Expanding Accountable Care’s Reach among Medicare Beneficiaries, by Douglas Jacobs, Purva Rawal, Liz Fowler, and Meena Seshamani, New England Journal of Medicine, April 27, 2022
The CMS Medicare ACO [Accountable Care Organization] portfolio consists of the Center for Medicare’s Shared Savings Program and the Center for Medicare and Medicaid Innovation’s ACO models. The Shared Savings Program, now 10 years old, includes 483 ACOs serving more than 11 million Medicare beneficiaries and more than 525,000 participating clinicians. Such ACOs have been found to perform better on certain patient-experience and performance measures than physician groups participating in the Merit-Based Incentive Payment System (see table). The Innovation Center has tested several ACO models, of which the Pioneer ACO and ACO Investment Models have achieved net savings; others, including the Advance Payment ACO Model and the Next Generation ACO Model, have not. …
The Innovation Center is currently testing the Global and Professional Direct Contracting Model, which has been redesigned as the ACO Realizing Equity, Access, and Community Health (ACO REACH) Model. This model will examine the effects of new risk-sharing arrangements in traditional Medicare, additional flexibility for beneficiaries (such as the ability to receive in-home care management), provisions for advancing health equity, and reduced administrative burdens for providers on quality of care and Medicare’s costs.
Comment:
By Jim Kahn, M.D., M.P.H.
This is a defense by CMS (the Medicare funder) of the new ACO REACH program, the relabeled “Direct Contracting Entities”. Dr. Fowler runs CMMI, the part of CMS that oversees these programs. HJM has already critiqued REACH. And this new defense is unconvincing. Scrutinize the key assertions:
Assertion 1: ACO programs saved $6 billion for CMS over five years
Sounds like a lot of money, but it’s only 0.3% of relevant Medicare spending in that period.
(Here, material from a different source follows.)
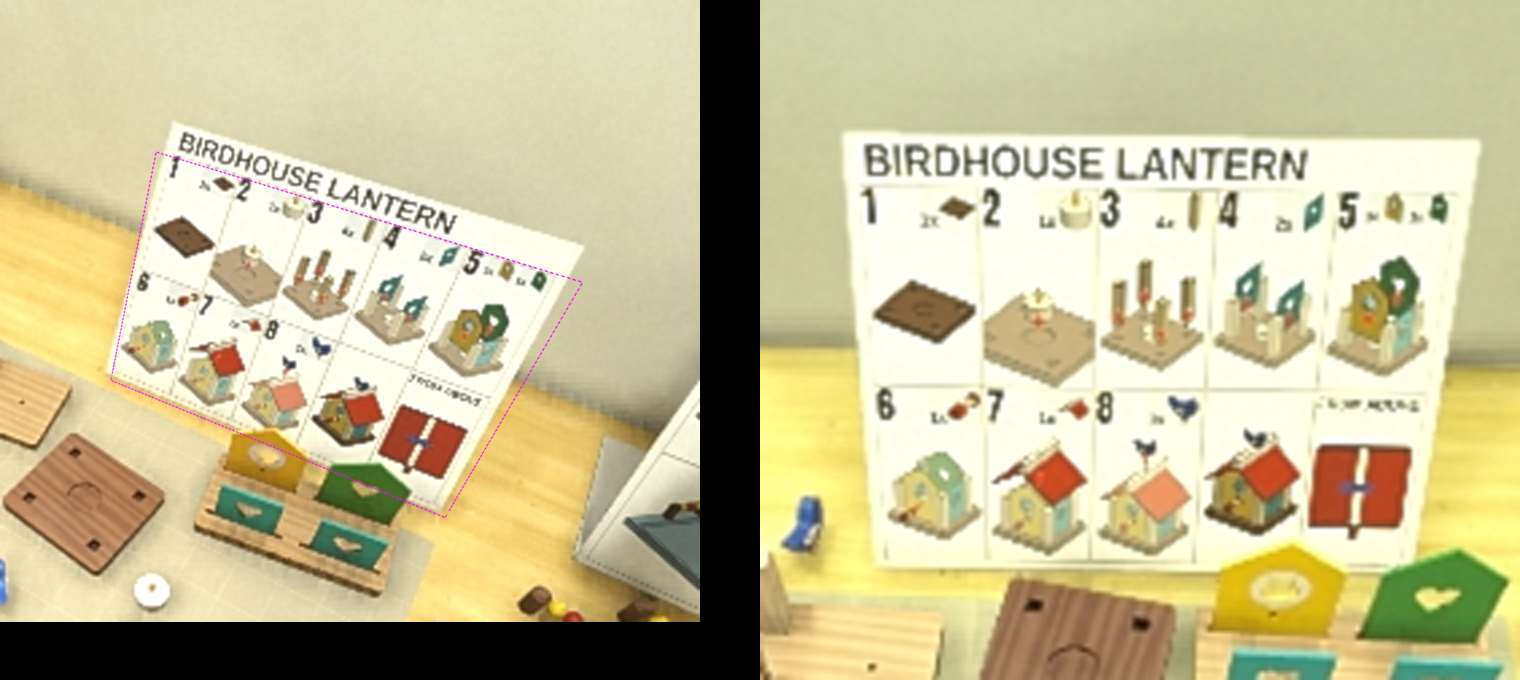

And, it’s imaginary, for three reasons:
(a) It’s based on a strain-credulity extrapolation from data pre-2016 to after 2018. That is, it’s a structured guess.
(b) The estimated small savings pre-2016 come from ACOs that remained in the Pioneer program, yet the ACOs that dropped out – and thus were omitted from calculations – had near zero savings (see here, page 74). In medical research, that’s called biased attrition, and violates “intention to treat” analysis standards. It exaggerates the effect, even creates an effect where there isn’t one.
(c) To make matters worse, we have very good evidence that ACOs upcode diagnoses. This is another way to create apparent savings when there aren’t any.
Assertion 2: ACOs improved quality
The table lists some quality improvements. However, note the small (and mostly statistically non-significant) differences between ACOs and the comparison group. More importantly, note that only 10 measures are listed out of at least 40 — cherry-picking the favorable findings.
Assertion 3: REACH builds on this ACO success
Even if ACOs did work (unlikely, see above!), to equate DCEs and ACOs is ridiculous.
ACOs were predominantly medical provider organizations. In contrast DCEs are predominantly investors – private equity. They are flocking to this business opportunity because they see big dollar signs. They can upcode diagnoses to raise payments from Medicare, reduce care, and keep all of the net savings up to 25% (and more after that).
REACH, though packaged more cleverly than DCEs, is also designed for and dominated by investors. REACH highlights equity, but the fundamental profit-taking structure is intact.
CMS is slanting the playing field toward corporate investors, enabling private companies to steal hundreds of billions from Medicare right in front of our eyes.
When will we say, “Medicare is for patients, not profits?” When will we say, “Medical care is for patients, not profits?” When will we say, “Time for single payer?”